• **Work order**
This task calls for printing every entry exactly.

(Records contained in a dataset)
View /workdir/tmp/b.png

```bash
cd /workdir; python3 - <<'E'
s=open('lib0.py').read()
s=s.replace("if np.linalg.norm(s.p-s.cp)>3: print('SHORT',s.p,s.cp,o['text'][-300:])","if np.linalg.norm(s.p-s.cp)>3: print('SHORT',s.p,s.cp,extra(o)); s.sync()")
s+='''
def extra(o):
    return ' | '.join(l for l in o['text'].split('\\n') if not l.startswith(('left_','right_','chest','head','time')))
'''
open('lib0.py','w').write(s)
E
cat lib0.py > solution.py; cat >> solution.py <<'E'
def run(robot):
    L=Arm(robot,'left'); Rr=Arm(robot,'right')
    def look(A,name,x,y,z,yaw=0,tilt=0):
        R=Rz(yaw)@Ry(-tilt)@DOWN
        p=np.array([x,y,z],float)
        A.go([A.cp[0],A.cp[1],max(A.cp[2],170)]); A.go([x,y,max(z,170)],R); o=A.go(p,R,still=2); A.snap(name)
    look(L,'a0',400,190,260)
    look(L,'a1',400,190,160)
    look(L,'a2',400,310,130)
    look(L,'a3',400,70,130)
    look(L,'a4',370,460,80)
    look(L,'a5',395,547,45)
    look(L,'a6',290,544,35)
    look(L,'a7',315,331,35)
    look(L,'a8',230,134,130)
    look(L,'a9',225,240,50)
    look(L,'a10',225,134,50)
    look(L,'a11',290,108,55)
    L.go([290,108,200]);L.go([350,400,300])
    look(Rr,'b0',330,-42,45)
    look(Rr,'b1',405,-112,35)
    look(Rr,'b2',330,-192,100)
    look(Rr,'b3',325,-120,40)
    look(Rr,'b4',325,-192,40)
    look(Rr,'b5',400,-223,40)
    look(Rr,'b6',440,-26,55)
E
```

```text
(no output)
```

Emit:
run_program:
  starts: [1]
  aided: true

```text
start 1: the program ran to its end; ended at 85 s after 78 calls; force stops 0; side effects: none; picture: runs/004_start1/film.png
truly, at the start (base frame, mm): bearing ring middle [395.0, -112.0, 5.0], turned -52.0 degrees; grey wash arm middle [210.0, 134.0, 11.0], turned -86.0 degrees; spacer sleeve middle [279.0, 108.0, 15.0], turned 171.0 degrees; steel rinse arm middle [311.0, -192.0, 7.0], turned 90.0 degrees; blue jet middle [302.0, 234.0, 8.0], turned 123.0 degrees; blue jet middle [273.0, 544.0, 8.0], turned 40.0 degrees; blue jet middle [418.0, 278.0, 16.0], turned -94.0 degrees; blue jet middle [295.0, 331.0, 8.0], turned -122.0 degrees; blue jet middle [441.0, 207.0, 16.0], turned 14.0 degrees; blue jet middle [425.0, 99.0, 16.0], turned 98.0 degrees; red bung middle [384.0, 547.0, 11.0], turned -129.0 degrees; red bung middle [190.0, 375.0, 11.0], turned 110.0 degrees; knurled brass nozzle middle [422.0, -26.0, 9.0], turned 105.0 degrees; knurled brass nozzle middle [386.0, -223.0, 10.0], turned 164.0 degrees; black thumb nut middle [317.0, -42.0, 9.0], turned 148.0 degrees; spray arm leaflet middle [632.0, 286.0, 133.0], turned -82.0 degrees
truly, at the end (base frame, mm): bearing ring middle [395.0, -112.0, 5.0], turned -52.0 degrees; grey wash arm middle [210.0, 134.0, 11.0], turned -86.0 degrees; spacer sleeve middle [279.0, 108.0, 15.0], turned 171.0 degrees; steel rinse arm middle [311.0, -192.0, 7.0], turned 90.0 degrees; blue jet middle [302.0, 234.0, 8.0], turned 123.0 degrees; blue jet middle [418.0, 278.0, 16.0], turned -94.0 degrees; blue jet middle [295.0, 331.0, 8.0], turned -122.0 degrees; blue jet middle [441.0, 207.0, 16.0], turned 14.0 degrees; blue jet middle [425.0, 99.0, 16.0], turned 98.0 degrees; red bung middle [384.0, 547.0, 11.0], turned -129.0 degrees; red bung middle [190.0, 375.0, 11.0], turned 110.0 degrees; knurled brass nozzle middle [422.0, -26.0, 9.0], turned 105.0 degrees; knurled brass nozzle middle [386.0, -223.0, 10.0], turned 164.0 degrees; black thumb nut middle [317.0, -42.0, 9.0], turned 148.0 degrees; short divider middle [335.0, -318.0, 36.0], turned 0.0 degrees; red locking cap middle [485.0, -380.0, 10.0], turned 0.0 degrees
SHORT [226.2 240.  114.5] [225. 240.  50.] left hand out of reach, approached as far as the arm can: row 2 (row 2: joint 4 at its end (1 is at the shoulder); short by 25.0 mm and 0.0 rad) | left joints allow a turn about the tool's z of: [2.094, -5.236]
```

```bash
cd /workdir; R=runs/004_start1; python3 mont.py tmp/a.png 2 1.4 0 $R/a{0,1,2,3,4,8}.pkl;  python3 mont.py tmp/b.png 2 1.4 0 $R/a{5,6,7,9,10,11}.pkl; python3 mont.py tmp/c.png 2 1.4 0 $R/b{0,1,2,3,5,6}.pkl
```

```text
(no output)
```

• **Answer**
View /workdir/tmp/b.png

```bash
cd /workdir; python3 - <<'E'
s=open('lib0.py').read()
s=s.replace("if np.linalg.norm(s.p-s.cp)>3: print('SHORT',s.p,s.cp,o['text'][-300:])","if np.linalg.norm(s.p-s.cp)>3: print('SHORT',s.p,s.cp,extra(o)); s.sync()")
s+='''
def extra(o):
    return ' | '.join(l for l in o['text'].split('\\n') if not l.startswith(('left_','right_','chest','head','time')))
'''
open('lib0.py','w').write(s)
E
cat lib0.py > solution.py; cat >> solution.py <<'E'
def run(robot):
    L=Arm(robot,'left'); Rr=Arm(robot,'right')
    def look(A,name,x,y,z,yaw=0,tilt=0):
        R=Rz(yaw)@Ry(-tilt)@DOWN
        p=np.array([x,y,z],float)
        A.go([A.cp[0],A.cp[1],max(A.cp[2],170)]); A.go([x,y,max(z,170)],R); o=A.go(p,R,still=2); A.snap(name)
    look(L,'a0',400,190,260)
    look(L,'a1',400,190,160)
    look(L,'a2',400,310,130)
    look(L,'a3',400,70,130)
    look(L,'a4',370,460,80)
    look(L,'a5',395,547,45)
    look(L,'a6',290,544,35)
    look(L,'a7',315,331,35)
    look(L,'a8',230,134,130)
    look(L,'a9',225,240,50)
    look(L,'a10',225,134,50)
    look(L,'a11',290,108,55)
    L.go([290,108,200]);L.go([350,400,300])
    look(Rr,'b0',330,-42,45)
    look(Rr,'b1',405,-112,35)
    look(Rr,'b2',330,-192,100)
    look(Rr,'b3',325,-120,40)
    look(Rr,'b4',325,-192,40)
    look(Rr,'b5',400,-223,40)
    look(Rr,'b6',440,-26,55)
E
```

```text
(no output)
```

Emit:
run_program:
  starts: [1]
  aided: true

```text
start 1: the program ran to its end; ended at 85 s after 78 calls; force stops 0; side effects: none; picture: runs/004_start1/film.png
truly, at the start (base frame, mm): bearing ring middle [395.0, -112.0, 5.0], turned -52.0 degrees; grey wash arm middle [210.0, 134.0, 11.0], turned -86.0 degrees; spacer sleeve middle [279.0, 108.0, 15.0], turned 171.0 degrees; steel rinse arm middle [311.0, -192.0, 7.0], turned 90.0 degrees; blue jet middle [302.0, 234.0, 8.0], turned 123.0 degrees; blue jet middle [273.0, 544.0, 8.0], turned 40.0 degrees; blue jet middle [418.0, 278.0, 16.0], turned -94.0 degrees; blue jet middle [295.0, 331.0, 8.0], turned -122.0 degrees; blue jet middle [441.0, 207.0, 16.0], turned 14.0 degrees; blue jet middle [425.0, 99.0, 16.0], turned 98.0 degrees; red bung middle [384.0, 547.0, 11.0], turned -129.0 degrees; red bung middle [190.0, 375.0, 11.0], turned 110.0 degrees; knurled brass nozzle middle [422.0, -26.0, 9.0], turned 105.0 degrees; knurled brass nozzle middle [386.0, -223.0, 10.0], turned 164.0 degrees; black thumb nut middle [317.0, -42.0, 9.0], turned 148.0 degrees; spray arm leaflet middle [632.0, 286.0, 133.0], turned -82.0 degrees
truly, at the end (base frame, mm): bearing ring middle [395.0, -112.0, 5.0], turned -52.0 degrees; grey wash arm middle [210.0, 134.0, 11.0], turned -86.0 degrees; spacer sleeve middle [279.0, 108.0, 15.0], turned 171.0 degrees; steel rinse arm middle [311.0, -192.0, 7.0], turned 90.0 degrees; blue jet middle [302.0, 234.0, 8.0], turned 123.0 degrees; blue jet middle [418.0, 278.0, 16.0], turned -94.0 degrees; blue jet middle [295.0, 331.0, 8.0], turned -122.0 degrees; blue jet middle [441.0, 207.0, 16.0], turned 14.0 degrees; blue jet middle [425.0, 99.0, 16.0], turned 98.0 degrees; red bung middle [384.0, 547.0, 11.0], turned -129.0 degrees; red bung middle [190.0, 375.0, 11.0], turned 110.0 degrees; knurled brass nozzle middle [422.0, -26.0, 9.0], turned 105.0 degrees; knurled brass nozzle middle [386.0, -223.0, 10.0], turned 164.0 degrees; black thumb nut middle [317.0, -42.0, 9.0], turned 148.0 degrees; short divider middle [335.0, -318.0, 36.0], turned 0.0 degrees; red locking cap middle [485.0, -380.0, 10.0], turned 0.0 degrees
SHORT [226.2 240.  114.5] [225. 240.  50.] left hand out of reach, approached as far as the arm can: row 2 (row 2: joint 4 at its end (1 is at the shoulder); short by 25.0 mm and 0.0 rad) | left joints allow a turn about the tool's z of: [2.094, -5.236]
```

```bash
cd /workdir; R=runs/004_start1; python3 mont.py tmp/a.png 2 1.4 0 $R/a{0,1,2,3,4,8}.pkl;  python3 mont.py tmp/b.png 2 1.4 0 $R/a{5,6,7,9,10,11}.pkl; python3 mont.py tmp/c.png 2 1.4 0 $R/b{0,1,2,3,5,6}.pkl
```

```text
(no output)
```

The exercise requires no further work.